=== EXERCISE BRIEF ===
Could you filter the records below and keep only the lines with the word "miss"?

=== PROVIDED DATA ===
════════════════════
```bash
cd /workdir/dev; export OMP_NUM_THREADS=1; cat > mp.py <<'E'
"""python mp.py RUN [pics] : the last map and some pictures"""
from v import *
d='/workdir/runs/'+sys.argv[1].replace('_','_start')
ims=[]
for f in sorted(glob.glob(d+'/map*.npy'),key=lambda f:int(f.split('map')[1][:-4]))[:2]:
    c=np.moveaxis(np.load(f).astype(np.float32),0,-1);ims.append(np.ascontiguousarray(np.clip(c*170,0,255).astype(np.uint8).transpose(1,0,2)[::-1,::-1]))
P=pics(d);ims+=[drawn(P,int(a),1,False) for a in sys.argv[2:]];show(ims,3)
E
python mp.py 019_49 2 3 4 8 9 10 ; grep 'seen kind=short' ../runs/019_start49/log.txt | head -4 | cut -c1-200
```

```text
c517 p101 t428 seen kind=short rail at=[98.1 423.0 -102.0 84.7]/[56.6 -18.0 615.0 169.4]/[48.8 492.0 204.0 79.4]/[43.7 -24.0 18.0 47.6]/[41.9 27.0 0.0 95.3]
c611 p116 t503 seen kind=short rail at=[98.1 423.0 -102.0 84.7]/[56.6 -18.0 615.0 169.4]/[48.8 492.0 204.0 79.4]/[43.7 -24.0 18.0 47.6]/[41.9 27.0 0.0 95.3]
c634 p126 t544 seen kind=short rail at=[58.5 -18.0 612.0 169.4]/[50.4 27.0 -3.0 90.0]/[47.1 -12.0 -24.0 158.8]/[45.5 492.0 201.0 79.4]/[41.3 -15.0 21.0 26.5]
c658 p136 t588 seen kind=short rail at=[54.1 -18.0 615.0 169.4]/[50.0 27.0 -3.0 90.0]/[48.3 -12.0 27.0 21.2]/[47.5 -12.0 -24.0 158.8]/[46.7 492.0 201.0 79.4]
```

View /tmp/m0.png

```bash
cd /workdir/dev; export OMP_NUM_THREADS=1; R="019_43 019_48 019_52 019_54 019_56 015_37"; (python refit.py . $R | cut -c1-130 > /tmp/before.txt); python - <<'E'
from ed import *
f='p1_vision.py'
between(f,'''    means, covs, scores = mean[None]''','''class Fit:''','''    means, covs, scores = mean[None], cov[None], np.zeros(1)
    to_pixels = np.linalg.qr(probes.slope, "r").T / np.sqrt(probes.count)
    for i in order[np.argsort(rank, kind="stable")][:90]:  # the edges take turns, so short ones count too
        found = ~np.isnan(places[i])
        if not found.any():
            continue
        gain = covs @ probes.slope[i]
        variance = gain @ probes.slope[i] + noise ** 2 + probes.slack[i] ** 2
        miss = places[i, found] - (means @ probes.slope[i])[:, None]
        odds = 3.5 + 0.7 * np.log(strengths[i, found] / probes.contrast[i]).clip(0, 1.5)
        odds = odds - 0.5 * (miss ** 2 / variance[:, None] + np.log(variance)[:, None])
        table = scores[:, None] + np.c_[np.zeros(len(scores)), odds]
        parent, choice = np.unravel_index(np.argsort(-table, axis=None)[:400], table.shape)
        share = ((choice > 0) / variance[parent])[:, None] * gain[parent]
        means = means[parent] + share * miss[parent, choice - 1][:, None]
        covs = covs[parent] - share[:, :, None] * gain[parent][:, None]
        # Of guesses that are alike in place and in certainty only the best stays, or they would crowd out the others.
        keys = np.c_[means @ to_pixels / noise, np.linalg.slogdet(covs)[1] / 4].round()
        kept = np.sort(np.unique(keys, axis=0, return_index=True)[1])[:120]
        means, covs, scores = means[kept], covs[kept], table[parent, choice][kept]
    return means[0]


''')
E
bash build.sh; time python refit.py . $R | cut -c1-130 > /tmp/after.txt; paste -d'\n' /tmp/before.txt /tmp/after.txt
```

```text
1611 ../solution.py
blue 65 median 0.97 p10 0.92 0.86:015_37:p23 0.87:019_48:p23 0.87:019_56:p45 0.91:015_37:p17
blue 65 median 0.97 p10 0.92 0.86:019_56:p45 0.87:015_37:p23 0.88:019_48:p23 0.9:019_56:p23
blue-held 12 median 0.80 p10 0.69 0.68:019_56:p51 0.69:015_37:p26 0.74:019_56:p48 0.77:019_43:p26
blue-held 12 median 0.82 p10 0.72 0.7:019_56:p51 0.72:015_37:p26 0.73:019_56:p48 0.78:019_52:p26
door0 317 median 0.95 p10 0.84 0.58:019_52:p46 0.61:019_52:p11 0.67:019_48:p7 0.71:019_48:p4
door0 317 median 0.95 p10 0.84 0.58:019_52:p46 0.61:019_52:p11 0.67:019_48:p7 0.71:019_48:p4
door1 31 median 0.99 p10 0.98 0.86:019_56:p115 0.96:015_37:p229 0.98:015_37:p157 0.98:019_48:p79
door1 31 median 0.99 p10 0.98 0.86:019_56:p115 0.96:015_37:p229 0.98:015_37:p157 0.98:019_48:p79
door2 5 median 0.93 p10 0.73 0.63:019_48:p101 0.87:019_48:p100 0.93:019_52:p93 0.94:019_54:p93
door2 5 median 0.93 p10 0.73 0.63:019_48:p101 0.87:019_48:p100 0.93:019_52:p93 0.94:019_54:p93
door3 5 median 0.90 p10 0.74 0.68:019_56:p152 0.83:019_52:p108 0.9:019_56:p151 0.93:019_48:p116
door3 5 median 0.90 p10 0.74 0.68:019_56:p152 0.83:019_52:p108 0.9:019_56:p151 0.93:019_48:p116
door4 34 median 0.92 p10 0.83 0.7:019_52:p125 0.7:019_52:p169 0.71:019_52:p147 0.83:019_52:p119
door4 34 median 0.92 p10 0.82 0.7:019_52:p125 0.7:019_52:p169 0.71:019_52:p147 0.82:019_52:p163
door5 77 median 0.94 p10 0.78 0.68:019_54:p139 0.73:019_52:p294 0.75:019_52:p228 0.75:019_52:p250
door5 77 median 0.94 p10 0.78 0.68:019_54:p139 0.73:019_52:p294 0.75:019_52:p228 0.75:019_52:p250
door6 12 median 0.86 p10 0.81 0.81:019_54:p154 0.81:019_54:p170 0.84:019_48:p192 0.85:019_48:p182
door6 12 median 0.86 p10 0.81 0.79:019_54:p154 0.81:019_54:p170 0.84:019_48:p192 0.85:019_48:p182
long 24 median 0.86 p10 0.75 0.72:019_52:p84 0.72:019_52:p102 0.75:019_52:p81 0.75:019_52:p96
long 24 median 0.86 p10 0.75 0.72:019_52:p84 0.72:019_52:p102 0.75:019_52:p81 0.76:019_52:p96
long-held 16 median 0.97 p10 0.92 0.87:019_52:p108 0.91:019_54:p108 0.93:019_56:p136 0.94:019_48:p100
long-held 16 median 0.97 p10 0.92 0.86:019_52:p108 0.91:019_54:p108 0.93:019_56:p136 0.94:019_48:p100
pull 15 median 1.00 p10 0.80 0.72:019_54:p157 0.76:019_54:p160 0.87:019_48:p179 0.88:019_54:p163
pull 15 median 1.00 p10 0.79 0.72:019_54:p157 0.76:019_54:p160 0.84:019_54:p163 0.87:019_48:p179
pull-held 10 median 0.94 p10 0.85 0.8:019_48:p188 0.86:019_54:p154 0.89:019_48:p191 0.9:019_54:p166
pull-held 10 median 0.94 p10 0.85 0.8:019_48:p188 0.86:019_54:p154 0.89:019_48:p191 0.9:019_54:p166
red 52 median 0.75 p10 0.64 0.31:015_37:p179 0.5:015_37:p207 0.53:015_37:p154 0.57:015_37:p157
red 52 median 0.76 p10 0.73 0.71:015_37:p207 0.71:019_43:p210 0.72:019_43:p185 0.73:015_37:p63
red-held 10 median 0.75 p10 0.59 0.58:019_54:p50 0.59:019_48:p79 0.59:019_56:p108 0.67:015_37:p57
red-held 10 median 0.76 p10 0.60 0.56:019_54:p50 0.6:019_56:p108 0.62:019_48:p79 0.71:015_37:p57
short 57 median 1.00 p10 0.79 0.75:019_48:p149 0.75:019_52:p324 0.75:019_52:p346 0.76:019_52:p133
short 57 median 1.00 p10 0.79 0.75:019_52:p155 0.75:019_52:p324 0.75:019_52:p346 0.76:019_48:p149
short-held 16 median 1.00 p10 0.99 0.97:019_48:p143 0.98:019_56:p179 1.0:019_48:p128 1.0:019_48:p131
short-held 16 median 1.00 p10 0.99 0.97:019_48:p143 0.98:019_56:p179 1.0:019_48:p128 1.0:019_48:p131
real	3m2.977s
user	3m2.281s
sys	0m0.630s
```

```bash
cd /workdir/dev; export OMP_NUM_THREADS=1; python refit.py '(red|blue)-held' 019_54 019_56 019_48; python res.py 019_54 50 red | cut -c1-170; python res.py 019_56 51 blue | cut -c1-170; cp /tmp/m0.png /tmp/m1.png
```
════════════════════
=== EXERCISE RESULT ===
        miss = places[i, found] - (means @ probes.slope[i])[:, None]
        odds = odds - 0.5 * (miss ** 2 / variance[:, None] + np.log(variance)[:, None])
        means = means[parent] + share * miss[parent, choice - 1][:, None]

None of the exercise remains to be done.